I was presenting at a satellite industry event and a member of the High Growth & Entrepreneurs team was in the audience and liked my story. We had a chat which ultimately led us to banking with Barclays and working with the high-growth team. I then won the Barclays Start-up Entrepreneur of the Year 2017 award (Barclays’ Annual Entrepreneur Awards) which was a complete surprise and really boosted our credibility.
How did we help your business?
Having a Relationship Manager that understands your business and has a good handle of what is going on means you save a load of time – they already know where you are as a business and they can pre-empt some of the problems and conversations you may have. For example, we needed to set up international banking very quickly in order to secure a contract from the US and Barclays made that happen.
What I think we’re getting from Barclays is an understanding of where we need to grow as a business and what kind of services we might need. I have to stay abreast of hundreds of things going on in the business and the last thing I want to worry about is if I’m banking with the right bank. It’s about trust. I know I can trust Barclays to deliver the banking service I need.

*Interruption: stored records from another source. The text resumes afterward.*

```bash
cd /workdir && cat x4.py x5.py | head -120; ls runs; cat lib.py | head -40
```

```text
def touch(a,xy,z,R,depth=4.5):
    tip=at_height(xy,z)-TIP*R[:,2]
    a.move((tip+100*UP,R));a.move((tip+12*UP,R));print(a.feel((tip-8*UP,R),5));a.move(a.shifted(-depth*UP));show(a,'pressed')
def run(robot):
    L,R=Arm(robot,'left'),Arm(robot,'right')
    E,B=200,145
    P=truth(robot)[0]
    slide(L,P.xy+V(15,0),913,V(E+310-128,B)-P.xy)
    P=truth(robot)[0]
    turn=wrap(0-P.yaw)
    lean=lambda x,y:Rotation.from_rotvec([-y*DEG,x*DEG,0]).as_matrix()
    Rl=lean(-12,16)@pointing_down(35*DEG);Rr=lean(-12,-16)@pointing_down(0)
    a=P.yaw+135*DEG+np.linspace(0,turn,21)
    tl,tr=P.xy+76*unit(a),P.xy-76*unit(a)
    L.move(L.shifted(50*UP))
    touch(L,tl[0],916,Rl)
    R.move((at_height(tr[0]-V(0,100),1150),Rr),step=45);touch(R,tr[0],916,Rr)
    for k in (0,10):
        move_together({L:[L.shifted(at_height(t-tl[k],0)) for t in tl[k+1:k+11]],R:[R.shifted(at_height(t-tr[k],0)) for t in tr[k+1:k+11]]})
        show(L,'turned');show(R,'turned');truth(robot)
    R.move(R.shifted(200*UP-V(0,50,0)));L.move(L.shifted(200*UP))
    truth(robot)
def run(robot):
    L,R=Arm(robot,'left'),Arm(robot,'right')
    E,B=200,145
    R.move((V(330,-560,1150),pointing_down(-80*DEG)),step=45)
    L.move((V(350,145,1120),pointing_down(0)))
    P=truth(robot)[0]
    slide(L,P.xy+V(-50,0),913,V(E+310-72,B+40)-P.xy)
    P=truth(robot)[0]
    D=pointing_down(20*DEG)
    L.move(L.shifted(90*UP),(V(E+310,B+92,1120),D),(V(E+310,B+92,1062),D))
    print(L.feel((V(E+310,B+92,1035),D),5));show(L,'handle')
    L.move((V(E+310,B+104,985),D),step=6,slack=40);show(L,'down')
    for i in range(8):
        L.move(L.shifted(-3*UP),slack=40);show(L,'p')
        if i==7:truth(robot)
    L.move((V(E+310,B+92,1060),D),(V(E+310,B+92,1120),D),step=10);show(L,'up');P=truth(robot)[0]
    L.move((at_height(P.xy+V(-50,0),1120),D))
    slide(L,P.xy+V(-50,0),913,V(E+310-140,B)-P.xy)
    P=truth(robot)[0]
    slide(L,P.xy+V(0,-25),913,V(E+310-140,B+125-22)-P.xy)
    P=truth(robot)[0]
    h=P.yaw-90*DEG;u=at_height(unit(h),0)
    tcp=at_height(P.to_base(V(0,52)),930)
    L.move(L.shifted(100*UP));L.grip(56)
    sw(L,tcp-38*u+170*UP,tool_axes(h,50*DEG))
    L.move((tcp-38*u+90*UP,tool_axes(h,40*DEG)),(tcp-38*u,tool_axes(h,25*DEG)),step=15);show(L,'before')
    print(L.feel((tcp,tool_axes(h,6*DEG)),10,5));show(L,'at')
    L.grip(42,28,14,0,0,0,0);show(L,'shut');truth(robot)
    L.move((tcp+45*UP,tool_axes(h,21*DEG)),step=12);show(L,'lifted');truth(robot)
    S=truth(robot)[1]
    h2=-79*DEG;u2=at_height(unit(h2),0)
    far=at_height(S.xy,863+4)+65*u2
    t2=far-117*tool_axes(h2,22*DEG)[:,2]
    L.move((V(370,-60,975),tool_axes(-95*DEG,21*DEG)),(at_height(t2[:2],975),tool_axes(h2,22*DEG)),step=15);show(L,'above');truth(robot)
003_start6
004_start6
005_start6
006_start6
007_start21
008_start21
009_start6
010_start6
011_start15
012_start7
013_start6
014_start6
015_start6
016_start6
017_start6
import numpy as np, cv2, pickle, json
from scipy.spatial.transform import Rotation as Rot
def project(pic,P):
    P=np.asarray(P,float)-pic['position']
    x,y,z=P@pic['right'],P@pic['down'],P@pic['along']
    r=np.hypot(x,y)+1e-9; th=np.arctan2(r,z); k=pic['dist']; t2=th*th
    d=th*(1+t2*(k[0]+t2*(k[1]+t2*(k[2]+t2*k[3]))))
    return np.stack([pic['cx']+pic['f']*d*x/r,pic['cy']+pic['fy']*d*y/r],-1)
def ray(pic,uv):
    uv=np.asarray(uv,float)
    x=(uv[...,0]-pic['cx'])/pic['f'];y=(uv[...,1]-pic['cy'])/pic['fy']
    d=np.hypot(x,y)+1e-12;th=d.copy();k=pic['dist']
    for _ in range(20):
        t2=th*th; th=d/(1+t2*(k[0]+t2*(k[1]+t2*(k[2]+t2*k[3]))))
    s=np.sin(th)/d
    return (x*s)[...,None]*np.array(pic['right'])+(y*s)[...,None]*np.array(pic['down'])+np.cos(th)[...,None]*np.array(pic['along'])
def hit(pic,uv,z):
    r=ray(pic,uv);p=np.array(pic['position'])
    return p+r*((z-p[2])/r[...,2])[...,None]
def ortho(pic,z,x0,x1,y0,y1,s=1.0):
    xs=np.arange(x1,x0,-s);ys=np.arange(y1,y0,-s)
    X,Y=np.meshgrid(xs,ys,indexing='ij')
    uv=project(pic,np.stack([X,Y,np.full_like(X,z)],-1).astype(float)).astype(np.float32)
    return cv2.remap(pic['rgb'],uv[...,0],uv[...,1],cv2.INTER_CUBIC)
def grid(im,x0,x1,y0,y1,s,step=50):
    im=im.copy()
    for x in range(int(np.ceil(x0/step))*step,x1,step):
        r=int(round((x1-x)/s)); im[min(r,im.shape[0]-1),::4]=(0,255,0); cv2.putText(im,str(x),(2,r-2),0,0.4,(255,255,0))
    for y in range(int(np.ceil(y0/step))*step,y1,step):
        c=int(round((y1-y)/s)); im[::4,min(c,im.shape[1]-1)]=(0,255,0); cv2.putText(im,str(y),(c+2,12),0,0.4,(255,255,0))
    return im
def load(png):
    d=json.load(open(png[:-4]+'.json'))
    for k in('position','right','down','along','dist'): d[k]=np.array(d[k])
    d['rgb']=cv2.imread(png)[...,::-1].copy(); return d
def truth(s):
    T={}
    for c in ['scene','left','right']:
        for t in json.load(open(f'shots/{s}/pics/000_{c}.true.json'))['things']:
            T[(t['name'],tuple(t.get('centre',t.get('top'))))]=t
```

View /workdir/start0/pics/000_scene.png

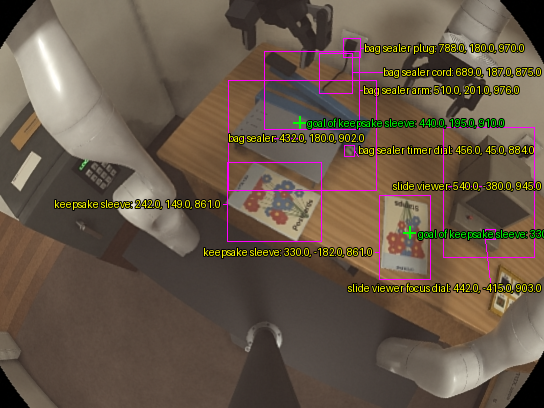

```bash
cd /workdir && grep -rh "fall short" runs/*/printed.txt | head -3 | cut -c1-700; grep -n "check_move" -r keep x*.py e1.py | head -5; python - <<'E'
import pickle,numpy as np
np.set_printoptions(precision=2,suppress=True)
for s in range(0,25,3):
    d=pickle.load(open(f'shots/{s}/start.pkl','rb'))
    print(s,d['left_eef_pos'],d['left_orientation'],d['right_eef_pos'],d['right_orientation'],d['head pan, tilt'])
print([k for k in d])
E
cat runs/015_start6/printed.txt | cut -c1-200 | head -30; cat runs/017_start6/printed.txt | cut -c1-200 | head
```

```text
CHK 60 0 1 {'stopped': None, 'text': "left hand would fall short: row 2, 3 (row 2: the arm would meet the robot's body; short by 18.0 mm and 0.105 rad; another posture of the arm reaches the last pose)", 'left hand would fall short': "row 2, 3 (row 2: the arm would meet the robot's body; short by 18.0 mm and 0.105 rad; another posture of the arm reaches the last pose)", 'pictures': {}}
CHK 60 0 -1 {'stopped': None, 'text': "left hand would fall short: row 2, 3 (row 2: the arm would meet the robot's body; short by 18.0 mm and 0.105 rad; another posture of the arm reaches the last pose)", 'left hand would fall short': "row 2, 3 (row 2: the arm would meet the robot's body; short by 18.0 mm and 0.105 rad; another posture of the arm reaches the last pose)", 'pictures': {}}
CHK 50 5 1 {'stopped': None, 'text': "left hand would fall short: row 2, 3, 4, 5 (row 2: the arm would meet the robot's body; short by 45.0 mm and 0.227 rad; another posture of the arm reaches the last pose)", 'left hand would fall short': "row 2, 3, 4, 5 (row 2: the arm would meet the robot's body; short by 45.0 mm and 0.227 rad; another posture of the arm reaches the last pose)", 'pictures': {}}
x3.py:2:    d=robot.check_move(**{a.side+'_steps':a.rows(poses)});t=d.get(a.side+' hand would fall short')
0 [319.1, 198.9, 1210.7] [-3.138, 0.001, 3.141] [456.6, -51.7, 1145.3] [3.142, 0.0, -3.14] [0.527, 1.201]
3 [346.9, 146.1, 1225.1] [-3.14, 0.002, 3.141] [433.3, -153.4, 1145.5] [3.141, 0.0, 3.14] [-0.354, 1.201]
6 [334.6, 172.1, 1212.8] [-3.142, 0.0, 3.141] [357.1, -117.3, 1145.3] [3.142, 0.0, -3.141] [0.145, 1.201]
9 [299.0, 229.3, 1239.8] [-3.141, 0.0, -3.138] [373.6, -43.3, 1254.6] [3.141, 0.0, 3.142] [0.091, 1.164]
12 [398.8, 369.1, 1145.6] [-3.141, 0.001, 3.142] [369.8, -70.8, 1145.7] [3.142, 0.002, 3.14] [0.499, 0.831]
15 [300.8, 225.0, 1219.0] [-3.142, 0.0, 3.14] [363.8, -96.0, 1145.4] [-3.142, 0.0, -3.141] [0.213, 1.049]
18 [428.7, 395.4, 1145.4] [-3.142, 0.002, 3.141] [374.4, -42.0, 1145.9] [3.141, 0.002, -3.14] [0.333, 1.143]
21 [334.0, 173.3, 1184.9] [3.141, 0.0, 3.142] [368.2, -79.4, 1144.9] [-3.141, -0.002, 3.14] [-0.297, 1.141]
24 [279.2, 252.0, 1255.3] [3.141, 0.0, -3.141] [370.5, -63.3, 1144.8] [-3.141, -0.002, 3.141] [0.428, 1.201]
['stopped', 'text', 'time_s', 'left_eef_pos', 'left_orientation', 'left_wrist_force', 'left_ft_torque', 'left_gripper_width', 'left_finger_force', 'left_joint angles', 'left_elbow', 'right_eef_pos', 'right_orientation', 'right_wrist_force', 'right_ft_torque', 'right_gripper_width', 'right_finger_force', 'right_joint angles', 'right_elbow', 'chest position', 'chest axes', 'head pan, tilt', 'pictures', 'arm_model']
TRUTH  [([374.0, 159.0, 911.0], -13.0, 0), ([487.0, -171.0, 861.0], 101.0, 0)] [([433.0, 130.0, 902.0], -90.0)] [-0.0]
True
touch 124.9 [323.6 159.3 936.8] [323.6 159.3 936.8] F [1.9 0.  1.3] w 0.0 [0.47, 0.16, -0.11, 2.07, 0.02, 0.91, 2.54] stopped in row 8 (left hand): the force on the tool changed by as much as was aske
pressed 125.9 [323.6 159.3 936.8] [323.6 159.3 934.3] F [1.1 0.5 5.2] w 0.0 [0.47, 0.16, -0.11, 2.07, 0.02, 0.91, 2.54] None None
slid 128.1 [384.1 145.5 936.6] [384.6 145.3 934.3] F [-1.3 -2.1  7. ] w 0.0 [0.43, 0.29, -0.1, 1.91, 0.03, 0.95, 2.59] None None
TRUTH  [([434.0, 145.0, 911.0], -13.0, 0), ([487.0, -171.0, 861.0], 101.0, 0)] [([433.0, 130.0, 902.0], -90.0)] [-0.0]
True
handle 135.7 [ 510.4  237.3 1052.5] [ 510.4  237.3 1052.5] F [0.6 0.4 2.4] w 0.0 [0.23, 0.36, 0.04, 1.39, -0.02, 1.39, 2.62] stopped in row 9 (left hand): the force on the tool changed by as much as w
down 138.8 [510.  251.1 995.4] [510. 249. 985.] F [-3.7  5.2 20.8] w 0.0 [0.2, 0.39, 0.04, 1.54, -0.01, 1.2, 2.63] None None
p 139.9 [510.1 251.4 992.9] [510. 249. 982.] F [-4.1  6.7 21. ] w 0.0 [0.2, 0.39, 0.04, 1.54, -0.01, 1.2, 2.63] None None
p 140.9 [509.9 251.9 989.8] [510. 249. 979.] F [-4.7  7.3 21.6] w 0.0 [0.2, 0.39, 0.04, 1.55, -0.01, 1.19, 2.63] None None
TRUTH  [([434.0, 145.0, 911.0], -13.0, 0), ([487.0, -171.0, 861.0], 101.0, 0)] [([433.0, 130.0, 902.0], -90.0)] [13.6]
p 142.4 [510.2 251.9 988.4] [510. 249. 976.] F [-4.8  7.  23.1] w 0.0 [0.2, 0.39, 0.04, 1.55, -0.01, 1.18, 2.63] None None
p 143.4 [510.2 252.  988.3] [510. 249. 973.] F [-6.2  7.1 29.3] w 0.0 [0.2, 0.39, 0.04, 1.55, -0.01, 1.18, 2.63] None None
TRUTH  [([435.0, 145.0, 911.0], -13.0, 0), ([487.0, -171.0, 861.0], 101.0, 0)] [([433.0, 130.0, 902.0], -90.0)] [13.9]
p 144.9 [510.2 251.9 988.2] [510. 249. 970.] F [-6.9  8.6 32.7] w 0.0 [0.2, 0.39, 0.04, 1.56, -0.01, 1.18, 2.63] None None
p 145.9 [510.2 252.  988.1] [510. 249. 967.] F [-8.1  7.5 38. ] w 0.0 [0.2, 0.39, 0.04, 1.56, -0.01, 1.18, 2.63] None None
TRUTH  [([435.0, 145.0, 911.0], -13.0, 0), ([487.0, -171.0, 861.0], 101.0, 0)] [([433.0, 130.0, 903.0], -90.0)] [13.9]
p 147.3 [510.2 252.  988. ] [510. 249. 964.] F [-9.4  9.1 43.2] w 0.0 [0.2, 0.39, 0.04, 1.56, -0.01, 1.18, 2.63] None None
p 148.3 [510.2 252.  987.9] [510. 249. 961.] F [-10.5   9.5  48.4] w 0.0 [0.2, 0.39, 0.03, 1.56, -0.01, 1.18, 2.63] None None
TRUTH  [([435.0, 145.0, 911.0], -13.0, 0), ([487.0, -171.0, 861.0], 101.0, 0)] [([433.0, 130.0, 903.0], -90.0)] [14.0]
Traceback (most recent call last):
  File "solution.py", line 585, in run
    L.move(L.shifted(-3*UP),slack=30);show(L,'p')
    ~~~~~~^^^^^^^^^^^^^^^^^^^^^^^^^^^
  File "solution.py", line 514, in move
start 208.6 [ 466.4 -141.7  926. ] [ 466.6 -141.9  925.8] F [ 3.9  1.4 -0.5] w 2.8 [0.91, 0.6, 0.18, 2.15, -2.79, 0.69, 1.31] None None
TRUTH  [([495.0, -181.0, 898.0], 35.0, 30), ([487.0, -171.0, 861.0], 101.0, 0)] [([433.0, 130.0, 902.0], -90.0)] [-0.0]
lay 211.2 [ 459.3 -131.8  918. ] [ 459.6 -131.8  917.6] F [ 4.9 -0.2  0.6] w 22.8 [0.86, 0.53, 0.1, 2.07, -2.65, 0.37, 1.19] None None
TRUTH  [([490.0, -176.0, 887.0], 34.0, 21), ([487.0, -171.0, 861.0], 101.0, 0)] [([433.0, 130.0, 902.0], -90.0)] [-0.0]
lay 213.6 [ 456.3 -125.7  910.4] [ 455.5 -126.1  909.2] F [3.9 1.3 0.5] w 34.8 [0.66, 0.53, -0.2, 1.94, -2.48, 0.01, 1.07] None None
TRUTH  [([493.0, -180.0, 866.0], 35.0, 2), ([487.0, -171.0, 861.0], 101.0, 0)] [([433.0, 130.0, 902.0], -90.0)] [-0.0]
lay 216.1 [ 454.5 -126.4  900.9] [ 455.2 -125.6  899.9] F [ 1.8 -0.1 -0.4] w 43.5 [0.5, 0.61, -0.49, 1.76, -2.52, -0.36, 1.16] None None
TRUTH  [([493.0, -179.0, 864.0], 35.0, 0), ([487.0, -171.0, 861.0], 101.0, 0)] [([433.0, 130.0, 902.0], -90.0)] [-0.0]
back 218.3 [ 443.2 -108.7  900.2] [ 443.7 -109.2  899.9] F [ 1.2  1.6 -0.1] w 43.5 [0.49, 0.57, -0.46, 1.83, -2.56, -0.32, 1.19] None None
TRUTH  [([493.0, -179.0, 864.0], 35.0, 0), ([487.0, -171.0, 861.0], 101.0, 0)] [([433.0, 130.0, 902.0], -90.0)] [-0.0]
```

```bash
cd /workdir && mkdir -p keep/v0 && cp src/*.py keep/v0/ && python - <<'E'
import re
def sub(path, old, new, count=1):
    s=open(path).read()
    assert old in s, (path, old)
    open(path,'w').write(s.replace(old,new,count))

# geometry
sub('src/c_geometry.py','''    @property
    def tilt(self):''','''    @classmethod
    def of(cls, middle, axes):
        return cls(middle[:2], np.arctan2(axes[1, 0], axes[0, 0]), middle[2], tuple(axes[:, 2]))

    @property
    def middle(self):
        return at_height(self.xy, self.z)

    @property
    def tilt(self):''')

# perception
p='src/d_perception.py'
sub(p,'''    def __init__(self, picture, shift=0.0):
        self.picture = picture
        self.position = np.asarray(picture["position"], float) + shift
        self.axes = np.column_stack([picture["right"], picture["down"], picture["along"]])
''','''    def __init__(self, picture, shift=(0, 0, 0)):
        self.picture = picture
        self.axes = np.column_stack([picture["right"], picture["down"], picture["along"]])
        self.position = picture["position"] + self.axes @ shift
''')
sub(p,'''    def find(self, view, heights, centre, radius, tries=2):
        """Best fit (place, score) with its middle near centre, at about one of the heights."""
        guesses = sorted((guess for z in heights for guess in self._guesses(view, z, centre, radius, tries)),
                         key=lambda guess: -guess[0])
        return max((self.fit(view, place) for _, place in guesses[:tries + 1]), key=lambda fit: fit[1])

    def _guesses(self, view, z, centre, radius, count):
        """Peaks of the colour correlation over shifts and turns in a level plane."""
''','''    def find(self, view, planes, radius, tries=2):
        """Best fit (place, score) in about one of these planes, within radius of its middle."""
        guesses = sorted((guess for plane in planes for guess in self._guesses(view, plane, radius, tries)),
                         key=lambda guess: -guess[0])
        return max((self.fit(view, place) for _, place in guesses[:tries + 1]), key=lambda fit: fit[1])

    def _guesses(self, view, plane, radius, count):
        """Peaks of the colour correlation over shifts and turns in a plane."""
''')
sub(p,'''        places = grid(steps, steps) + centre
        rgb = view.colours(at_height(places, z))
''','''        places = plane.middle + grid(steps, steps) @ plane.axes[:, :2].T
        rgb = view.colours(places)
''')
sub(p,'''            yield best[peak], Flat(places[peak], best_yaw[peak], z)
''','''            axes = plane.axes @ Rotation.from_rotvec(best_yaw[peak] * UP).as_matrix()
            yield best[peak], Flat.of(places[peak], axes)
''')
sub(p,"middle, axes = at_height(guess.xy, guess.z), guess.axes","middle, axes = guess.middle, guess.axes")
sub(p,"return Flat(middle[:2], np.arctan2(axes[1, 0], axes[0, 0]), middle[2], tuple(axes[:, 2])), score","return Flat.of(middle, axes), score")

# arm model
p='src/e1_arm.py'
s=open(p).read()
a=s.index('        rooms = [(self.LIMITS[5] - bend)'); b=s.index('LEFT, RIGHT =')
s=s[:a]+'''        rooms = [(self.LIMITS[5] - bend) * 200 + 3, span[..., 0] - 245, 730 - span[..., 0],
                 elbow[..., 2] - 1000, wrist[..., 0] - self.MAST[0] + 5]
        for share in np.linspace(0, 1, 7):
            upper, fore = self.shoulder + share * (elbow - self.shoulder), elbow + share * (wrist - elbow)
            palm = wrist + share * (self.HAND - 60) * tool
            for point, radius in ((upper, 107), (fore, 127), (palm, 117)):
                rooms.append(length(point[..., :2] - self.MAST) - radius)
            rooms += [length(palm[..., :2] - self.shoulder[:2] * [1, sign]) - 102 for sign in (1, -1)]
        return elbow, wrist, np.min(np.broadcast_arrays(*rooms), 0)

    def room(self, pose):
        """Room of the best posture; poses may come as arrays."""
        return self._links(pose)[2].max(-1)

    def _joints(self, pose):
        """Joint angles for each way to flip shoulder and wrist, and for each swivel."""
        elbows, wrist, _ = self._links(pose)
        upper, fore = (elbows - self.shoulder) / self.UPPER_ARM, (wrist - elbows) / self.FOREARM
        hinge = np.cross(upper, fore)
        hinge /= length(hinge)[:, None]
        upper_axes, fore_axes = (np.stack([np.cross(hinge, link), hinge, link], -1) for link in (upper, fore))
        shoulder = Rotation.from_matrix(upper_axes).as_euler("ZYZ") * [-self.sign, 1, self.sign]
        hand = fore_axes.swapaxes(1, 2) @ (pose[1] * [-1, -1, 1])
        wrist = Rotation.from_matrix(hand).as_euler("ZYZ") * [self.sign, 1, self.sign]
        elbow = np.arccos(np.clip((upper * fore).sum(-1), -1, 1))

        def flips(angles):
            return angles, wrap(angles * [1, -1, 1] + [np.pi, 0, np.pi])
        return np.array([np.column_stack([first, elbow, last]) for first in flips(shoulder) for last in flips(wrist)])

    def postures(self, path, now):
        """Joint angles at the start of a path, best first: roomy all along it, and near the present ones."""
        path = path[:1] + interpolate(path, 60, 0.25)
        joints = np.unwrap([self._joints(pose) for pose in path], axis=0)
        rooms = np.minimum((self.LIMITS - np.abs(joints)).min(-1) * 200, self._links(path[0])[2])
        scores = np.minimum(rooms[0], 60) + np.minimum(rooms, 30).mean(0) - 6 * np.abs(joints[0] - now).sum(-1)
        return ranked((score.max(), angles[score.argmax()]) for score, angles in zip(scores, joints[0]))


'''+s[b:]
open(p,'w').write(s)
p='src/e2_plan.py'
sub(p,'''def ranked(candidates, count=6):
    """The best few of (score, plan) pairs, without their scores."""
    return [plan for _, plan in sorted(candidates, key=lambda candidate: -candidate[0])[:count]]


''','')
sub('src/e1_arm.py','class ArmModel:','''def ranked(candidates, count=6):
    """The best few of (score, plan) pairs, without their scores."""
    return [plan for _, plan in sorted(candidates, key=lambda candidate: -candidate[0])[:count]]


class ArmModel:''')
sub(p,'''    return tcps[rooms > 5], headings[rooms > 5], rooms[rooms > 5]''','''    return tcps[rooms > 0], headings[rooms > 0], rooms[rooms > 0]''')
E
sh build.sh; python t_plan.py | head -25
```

What are your plans for the future?
We want to become a recognised global name in satellite structures and maybe even a household name. We’re working on some very exciting ideas that aren’t in the public domain at the moment. We’re filing a whole range of patents so hopefully we’ll be in a position to discuss a genuinely disruptive way of what satellites on orbit actually looks like – I’ll just say the project has a working name of ‘OrigamiSat’.
I want to see Oxford Space Systems recognised as a national asset for the UK. We’re a British company developing British technology and working with British suppliers – I’d love to keep Oxford Space Systems British but dominating the global space sector. I’ve got lofty ambitions for the business so I need people that are able to accommodate that vision. I need a bank that has international presence, that has credibility and that supports what I want to achieve. I think I’ve found that with Barclays.